All Presidents love to talk stocks when the stock market is making record highs. It is the one asset class the public knows about. Even the iconic 1980’s movie Wall Street made it seem just that important. The Masters of the Universe are buying equities, so everything has to be awesome.

The BSD’s on Wall Street were never stock jockeys, though. Never. They were the junk bond kings and derivatives shakers. Fixed income. FICC. These are the things that actually move, and describe, the world.

It’s a bit conspicuous, then, how at a time when stocks are back up at their lofty record perch the President demands a 1% rate cut from the FOMC today (and some more QE while they’re at it). It’s some pretty lofty dissonance.

This is a blatant contradiction. An economy doing well is one where interest rates are relatively high, at the very least something more closely resembling normal. The short end isn’t stuck at around 240 bps, with officials calling for 140 bps. Low rates don’t assure let alone create prosperity, prosperity ends them.

The day the entire world has been waiting for ever since August 2007 is the one when the entire bond market begins the massacre. That’s the day we know there is a real recovery underway. The upward move for interest rates will be as welcomed as it will be immaterial. A booming economy thrives as the 10-year jumps.

That’s what these stock market record people are saying, essentially. Everything must be going gangbusters in the economy otherwise what do share prices actually signal? You can’t call for a rate cut and stick to the NYSE as the main point of economic emphasis. The two things do not go together in that context.

The President is setting up Jay Powell for the fall. Donald Trump ran his campaign saying ignore stock prices and the unemployment rate, then spent the balance of his first term trumpeting the stock market and the unemployment rate. And now the stock market and unemployment rate are, predictably, about to let him down.

He knows it. Thus, the contradiction and search for scapegoat.

May 29 last year wasn’t just a warning sign. Before that date, there were any number of indications and events which were warnings and which were always dismissed as nothing to get worked up about. When stocks fell sharply at the start of last February, recall how the mainstream narrative was how things were in danger of becoming too good; the economy was going to boom in such a massive way the Fed would have to raise rates farther and faster. Growing illiquidity was supposed to have been a sign of recovery?

It makes quite the contrast to the first few months of 2019 and the picture of rate cuts.

Whatever happened specifically on May 29, it more and more has proven to have been the point of no return. The overall balance, the economic center of gravity was tipped back to the wrong side by the tightening eurodollar noose (the rope itself being made out of collateral).

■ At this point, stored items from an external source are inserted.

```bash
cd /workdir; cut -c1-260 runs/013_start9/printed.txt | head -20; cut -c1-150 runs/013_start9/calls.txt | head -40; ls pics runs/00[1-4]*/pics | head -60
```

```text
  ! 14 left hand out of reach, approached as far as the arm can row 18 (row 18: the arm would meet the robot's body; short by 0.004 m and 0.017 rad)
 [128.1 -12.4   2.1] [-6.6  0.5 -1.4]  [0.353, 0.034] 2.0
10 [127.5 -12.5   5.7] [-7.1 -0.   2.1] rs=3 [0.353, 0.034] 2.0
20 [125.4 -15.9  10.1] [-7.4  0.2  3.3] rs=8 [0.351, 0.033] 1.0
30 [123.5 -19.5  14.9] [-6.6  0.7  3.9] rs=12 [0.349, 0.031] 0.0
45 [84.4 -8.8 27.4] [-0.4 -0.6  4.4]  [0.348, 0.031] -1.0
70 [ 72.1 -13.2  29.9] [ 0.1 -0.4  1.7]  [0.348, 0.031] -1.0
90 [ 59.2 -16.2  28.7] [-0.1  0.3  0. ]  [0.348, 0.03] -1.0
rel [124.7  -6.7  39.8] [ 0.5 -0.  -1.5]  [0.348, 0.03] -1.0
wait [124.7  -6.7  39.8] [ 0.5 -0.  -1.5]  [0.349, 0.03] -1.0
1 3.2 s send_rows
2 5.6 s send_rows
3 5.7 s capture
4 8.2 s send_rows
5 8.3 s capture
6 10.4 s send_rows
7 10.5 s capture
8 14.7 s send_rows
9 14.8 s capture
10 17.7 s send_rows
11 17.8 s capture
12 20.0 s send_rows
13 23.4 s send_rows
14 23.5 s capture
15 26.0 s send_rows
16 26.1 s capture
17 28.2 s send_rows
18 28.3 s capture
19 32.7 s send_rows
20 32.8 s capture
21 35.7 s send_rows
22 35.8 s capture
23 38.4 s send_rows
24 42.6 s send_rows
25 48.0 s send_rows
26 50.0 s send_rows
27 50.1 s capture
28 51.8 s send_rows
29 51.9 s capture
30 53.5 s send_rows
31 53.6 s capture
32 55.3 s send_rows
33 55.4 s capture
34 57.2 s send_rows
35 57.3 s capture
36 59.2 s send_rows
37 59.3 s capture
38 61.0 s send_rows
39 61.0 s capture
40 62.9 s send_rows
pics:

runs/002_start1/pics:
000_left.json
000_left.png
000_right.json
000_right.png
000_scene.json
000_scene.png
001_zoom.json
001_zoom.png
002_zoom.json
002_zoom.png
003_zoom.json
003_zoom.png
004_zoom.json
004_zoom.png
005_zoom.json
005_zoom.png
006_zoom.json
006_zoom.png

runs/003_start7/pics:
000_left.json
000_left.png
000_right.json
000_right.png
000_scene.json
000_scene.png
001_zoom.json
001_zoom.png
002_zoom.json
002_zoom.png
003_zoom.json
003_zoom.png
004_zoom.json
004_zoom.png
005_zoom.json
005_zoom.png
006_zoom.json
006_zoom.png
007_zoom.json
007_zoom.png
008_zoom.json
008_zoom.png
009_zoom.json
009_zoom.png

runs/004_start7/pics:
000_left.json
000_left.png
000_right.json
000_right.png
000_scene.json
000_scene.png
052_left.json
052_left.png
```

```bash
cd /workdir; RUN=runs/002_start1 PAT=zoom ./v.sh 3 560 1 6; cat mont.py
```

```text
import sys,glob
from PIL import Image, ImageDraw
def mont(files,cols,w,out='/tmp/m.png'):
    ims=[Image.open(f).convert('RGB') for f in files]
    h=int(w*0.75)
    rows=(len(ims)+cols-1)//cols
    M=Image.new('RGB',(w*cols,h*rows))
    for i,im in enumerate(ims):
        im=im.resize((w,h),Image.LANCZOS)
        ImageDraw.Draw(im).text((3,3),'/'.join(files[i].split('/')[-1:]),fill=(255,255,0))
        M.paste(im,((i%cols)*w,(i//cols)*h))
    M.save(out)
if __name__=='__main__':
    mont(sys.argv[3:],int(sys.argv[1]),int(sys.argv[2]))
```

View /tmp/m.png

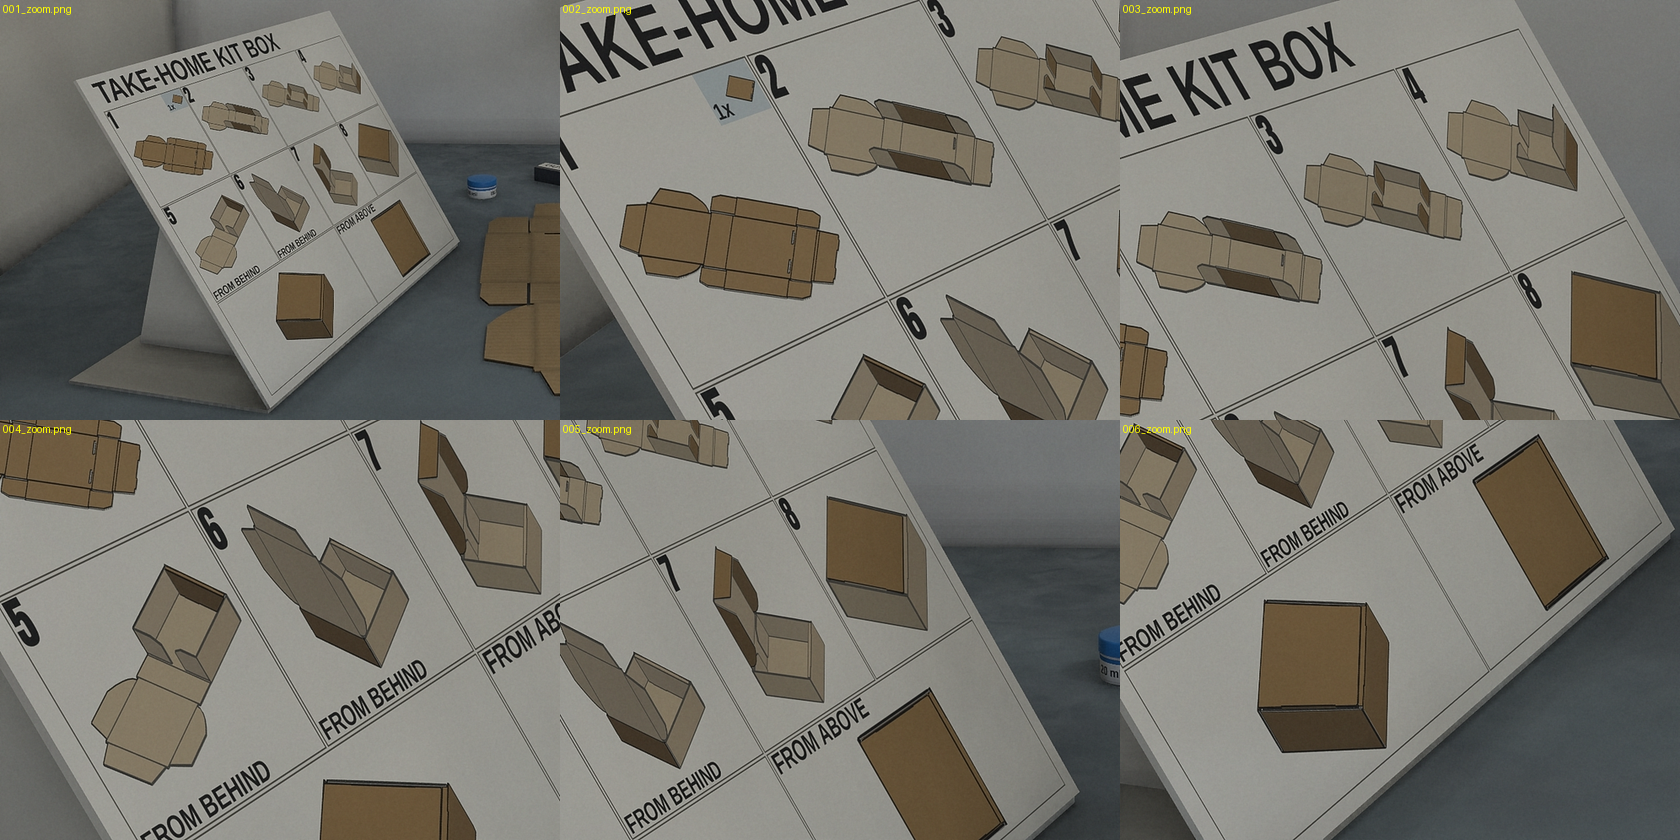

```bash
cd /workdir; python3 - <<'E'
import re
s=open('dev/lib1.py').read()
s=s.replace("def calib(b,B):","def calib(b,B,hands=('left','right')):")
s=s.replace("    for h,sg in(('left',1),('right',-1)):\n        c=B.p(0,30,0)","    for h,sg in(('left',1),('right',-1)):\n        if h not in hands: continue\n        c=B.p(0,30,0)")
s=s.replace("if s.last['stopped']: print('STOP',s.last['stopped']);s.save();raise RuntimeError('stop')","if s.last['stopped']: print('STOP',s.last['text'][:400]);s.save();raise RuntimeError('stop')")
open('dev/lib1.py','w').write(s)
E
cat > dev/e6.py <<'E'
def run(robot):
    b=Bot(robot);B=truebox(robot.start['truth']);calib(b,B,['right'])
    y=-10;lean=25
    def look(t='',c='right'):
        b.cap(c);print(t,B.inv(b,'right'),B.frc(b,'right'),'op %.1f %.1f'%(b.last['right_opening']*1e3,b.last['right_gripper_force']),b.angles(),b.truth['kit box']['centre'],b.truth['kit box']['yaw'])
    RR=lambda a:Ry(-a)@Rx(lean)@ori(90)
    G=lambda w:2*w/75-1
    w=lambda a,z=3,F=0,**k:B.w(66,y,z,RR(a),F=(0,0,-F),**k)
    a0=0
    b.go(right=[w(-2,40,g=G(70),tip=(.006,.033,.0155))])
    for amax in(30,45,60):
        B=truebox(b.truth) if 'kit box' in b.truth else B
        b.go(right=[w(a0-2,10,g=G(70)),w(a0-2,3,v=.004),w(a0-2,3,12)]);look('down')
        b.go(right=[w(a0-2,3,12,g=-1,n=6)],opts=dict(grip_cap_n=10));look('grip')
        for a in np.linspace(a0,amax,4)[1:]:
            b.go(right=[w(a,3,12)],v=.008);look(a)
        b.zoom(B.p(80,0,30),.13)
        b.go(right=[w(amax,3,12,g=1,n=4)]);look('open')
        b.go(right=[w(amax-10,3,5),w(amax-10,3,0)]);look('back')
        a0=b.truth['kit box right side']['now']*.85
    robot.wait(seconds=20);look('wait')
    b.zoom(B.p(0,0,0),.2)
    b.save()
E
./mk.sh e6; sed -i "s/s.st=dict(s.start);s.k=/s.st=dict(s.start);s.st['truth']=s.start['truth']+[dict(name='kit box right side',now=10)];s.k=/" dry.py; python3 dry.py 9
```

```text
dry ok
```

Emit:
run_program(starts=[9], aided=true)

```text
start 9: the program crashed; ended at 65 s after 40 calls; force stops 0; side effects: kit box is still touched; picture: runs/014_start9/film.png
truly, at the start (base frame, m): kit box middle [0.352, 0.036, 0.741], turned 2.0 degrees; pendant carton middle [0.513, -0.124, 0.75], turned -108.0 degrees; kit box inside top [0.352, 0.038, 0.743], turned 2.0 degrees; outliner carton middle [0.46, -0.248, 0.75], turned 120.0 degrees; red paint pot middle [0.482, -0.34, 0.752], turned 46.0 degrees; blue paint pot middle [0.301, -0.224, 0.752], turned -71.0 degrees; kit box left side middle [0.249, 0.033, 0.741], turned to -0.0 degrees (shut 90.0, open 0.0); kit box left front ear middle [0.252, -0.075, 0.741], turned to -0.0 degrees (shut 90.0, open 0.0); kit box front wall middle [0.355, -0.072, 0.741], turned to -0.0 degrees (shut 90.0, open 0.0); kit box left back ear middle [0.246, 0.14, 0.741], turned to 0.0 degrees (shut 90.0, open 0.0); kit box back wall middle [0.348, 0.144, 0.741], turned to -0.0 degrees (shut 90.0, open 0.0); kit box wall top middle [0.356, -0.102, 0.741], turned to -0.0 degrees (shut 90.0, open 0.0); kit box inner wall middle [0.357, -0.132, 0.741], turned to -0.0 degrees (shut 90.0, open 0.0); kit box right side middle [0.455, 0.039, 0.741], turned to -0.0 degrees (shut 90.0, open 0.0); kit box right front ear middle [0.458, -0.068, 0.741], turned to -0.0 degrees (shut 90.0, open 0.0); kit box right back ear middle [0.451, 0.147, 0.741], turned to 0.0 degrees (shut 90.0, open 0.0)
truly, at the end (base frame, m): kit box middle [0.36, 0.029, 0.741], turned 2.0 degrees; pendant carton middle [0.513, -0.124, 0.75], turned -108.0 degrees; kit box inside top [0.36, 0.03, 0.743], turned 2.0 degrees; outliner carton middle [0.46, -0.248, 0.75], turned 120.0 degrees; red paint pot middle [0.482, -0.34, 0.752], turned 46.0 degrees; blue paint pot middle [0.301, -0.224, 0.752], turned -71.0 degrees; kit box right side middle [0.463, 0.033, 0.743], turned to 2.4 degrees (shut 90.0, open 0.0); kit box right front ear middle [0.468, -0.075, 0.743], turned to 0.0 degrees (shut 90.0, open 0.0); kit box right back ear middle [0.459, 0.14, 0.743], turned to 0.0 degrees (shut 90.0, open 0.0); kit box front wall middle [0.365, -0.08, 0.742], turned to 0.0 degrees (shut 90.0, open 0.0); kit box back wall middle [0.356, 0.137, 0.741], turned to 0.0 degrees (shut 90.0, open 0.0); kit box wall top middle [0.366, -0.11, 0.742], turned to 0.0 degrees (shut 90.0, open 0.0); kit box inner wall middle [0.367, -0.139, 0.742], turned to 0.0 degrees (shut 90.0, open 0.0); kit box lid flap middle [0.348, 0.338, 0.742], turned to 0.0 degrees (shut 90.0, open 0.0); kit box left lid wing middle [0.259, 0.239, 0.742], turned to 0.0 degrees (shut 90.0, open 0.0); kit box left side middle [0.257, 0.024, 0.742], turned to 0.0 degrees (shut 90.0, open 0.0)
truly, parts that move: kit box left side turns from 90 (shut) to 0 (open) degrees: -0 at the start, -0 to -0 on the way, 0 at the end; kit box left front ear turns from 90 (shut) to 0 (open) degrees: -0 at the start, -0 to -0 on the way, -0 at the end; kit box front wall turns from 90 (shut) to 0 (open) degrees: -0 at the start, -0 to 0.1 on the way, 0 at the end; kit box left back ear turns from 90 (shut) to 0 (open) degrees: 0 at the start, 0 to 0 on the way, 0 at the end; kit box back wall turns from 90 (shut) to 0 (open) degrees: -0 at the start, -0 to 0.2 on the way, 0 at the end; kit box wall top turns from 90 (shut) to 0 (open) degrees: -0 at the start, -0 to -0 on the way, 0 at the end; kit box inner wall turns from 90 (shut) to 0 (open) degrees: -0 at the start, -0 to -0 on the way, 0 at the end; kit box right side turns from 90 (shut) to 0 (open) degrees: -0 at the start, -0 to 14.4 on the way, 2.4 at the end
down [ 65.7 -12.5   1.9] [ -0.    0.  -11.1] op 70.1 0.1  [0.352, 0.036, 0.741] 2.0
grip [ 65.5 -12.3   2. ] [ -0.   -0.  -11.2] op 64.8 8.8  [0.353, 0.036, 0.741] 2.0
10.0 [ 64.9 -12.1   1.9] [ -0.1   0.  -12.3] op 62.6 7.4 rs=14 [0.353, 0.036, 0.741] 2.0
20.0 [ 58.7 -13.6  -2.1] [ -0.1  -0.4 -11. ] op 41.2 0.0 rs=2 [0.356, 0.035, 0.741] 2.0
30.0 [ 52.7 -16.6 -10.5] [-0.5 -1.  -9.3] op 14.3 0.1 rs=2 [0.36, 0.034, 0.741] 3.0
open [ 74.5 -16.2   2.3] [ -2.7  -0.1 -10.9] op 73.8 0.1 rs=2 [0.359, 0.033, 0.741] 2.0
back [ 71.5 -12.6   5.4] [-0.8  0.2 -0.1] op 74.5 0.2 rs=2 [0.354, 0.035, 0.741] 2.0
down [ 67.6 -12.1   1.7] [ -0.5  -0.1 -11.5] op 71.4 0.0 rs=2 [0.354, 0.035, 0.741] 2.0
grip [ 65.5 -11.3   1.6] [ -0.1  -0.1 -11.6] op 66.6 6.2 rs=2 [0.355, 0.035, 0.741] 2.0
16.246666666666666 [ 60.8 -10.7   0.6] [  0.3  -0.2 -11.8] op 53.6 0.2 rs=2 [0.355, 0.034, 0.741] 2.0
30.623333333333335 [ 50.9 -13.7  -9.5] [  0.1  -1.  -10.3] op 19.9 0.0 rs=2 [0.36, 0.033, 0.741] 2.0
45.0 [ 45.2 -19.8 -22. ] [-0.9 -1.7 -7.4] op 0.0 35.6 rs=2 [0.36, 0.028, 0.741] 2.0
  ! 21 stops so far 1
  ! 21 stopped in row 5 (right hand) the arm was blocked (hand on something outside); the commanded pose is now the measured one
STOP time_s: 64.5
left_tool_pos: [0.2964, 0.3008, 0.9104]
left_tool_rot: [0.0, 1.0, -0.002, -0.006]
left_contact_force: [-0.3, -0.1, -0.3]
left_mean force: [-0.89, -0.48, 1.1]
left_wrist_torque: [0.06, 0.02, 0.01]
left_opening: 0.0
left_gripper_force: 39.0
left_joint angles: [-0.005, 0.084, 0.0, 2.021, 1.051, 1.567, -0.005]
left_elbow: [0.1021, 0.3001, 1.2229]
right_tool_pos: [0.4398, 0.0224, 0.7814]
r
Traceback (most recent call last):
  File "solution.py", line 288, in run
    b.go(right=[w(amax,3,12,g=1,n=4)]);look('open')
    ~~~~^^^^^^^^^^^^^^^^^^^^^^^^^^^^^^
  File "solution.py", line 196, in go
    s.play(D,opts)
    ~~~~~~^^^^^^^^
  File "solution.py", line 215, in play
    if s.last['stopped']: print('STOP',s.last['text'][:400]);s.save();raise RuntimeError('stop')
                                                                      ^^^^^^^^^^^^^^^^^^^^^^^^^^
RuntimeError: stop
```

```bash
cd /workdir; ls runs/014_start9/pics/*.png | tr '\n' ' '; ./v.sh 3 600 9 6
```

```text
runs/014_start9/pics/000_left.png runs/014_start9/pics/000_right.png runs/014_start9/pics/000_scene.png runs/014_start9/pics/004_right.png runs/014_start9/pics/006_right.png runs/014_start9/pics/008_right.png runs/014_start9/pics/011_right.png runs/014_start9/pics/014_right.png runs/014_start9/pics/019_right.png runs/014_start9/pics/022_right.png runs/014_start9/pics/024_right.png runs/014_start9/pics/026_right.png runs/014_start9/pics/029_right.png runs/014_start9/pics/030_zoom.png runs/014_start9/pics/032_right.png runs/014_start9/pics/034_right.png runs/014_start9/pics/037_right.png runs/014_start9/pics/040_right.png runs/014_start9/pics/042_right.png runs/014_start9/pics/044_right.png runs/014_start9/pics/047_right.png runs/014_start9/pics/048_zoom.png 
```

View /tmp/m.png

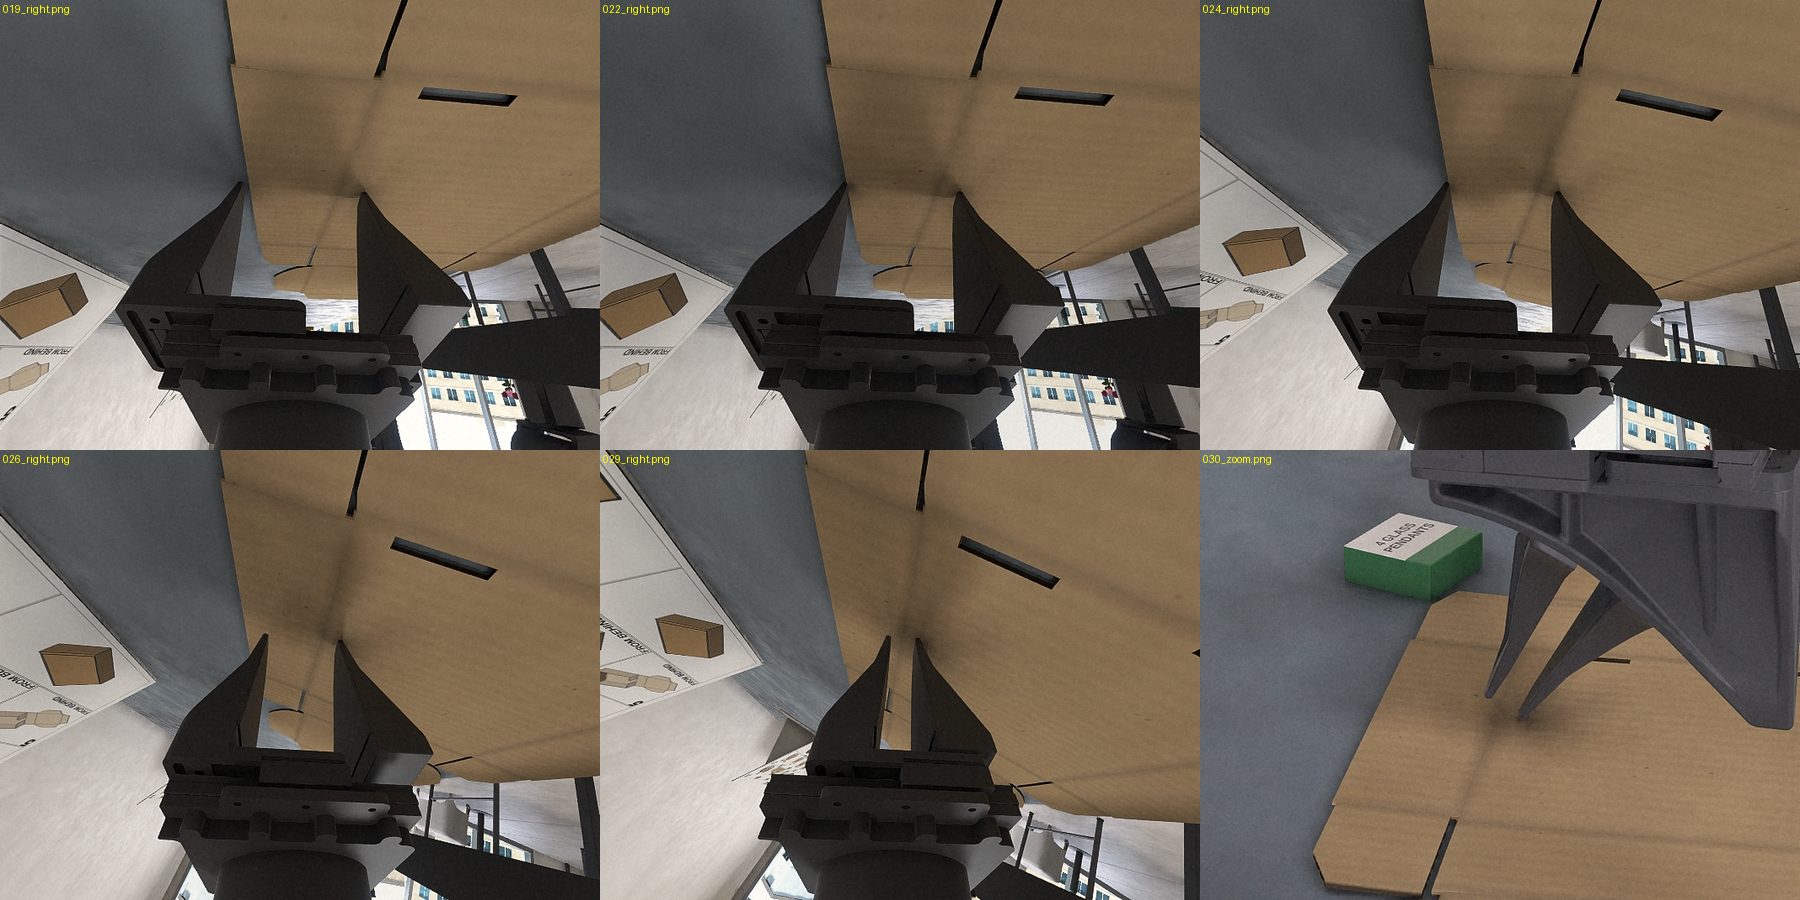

Even after, the intensified warnings were dismissed. Curves began to really fall apart, eurodollar futures inverted a little. Bonds were mispriced, they said. The stock market on the rebound to new record highs was the right view of things.

Then October to December, the very real sense that the entire global economy struck some sort of hidden landmine. The US economy despite talk of “decoupling” was not immune. It was a total worldwide mess, chaos from which even the stock market could not escape. Stunned and confused, officials went dovish.

The new narrative took shape. OK, there had been something going on at the end of 2018, but that’s all over. It was “transitory” factors that even if they mattered will be easily handled by dovishness. Jay Powell has pledged not to do more hikes.

And yet, that is proving just as ineffective. There are more “anomalies” now than there were earlier this year. There are more minus signs across the global economic landscape now than there were when in October, November, and December things really started to look legitimately scary.

The October-December landmine seems to have caused much more than superficial damage.

The ISM Manufacturing Index today becomes the latest to indicate growing economic sickness. The manufacturing sector, at least by sentiment and prices, was the core of what was supposed to be globally synchronized growth. In 2017 and 2018, these sorts of PMI’s were the kinds of indications President Trump would tweet about as evidence for his claim the US economy was booming.

Ever since last August, though, even the ISM has plunged. Registering 61.3 in that month, it was still a little better than 59 in November. Dropping more than 5 points in December alone, the latest number for April 2019 comes in at just 52.8. That’s the lowest in 30 months.

Global money, global economy. Timothy Fiore, Chair of the ISM’s Business Survey Committee, says:

Exports orders contracted for the first time since February 2016. The PMI® trade elements are in contraction territory. The PMI® has been inching down since November 2018. The manufacturing sector is expanding, but at recent historic lows.

“Inching down” is a most charitable way to describe it, though one also at odds with an immediate 100 bps FOMC rate cut. The last time the Federal Reserve contemplated anything like that was January 2008. Back then, the FOMC voted for one 75 bps cut and then another 50 bps a week later.

Rate cuts, stock market highs. Those two things don’t belong together at least as both describing the same economy.